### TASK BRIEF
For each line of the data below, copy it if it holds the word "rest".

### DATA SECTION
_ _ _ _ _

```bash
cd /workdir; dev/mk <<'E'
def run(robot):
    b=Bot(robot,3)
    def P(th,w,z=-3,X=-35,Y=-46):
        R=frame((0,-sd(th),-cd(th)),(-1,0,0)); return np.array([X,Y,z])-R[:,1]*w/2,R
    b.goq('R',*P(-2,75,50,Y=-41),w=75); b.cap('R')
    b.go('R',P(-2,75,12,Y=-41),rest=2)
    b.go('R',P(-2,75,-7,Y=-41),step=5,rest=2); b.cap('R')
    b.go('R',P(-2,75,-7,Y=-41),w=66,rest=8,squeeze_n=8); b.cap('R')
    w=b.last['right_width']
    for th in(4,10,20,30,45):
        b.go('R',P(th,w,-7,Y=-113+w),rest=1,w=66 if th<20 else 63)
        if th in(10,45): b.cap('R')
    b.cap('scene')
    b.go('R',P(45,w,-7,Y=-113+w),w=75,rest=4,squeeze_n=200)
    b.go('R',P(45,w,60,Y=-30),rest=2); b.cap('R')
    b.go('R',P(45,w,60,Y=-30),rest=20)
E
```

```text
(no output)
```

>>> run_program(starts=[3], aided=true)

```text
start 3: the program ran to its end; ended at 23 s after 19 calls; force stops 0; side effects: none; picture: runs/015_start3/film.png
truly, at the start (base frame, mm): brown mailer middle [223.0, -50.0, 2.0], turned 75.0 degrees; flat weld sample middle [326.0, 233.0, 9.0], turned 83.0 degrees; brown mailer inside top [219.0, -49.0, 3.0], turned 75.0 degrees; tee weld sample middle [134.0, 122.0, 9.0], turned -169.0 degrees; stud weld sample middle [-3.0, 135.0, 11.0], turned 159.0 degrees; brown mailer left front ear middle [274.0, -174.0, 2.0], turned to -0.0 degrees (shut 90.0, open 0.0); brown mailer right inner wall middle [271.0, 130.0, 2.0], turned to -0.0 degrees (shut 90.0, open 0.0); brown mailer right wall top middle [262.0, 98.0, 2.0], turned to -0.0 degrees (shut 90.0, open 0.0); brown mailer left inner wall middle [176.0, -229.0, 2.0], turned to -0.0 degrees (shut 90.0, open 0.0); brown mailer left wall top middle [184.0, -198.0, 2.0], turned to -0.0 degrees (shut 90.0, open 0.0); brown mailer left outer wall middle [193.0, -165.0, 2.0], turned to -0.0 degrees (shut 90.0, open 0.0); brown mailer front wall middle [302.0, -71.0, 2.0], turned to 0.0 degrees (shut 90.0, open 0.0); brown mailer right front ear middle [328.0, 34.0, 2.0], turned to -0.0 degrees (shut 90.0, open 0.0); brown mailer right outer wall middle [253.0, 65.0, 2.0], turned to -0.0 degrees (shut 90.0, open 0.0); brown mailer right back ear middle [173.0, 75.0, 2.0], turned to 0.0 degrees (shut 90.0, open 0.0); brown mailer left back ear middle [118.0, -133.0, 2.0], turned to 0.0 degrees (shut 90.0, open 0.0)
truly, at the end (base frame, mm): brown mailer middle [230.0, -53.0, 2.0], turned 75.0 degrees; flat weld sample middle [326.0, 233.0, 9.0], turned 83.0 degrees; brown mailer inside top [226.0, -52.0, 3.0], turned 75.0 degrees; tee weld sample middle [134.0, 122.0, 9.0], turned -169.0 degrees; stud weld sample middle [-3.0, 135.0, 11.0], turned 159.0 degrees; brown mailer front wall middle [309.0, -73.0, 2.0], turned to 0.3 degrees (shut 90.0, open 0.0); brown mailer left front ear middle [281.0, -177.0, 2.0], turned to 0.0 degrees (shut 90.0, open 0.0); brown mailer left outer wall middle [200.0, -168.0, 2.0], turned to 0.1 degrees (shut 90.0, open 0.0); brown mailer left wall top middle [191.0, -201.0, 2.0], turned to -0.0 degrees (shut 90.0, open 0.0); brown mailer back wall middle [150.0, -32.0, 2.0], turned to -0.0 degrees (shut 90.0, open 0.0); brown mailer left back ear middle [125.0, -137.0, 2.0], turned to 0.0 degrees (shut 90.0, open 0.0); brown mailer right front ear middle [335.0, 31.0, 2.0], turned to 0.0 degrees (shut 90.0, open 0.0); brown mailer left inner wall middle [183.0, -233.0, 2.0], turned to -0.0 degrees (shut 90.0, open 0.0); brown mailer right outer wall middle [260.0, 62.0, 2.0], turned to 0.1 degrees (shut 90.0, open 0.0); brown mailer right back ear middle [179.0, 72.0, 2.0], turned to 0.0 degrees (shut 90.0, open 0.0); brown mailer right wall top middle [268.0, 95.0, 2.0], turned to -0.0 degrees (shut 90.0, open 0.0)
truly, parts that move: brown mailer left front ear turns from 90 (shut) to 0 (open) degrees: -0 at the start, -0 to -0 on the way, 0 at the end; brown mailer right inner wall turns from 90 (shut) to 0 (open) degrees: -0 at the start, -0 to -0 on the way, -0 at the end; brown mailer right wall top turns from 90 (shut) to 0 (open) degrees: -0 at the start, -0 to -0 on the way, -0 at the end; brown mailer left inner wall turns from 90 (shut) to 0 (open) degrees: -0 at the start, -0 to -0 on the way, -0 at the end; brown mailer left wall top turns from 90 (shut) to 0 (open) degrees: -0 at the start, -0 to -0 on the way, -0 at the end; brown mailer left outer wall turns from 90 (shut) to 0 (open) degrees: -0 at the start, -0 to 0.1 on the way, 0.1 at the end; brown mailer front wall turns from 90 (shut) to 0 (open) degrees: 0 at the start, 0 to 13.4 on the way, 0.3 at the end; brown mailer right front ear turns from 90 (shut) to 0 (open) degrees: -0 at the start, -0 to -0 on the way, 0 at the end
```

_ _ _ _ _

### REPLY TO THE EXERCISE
    b.go('R',P(-2,75,12,Y=-41),rest=2)
    b.go('R',P(-2,75,-7,Y=-41),step=5,rest=2); b.cap('R')
    b.go('R',P(-2,75,-7,Y=-41),w=66,rest=8,squeeze_n=8); b.cap('R')
        b.go('R',P(th,w,-7,Y=-113+w),rest=1,w=66 if th<20 else 63)
    b.go('R',P(45,w,-7,Y=-113+w),w=75,rest=4,squeeze_n=200)
    b.go('R',P(45,w,60,Y=-30),rest=2); b.cap('R')
    b.go('R',P(45,w,60,Y=-30),rest=20)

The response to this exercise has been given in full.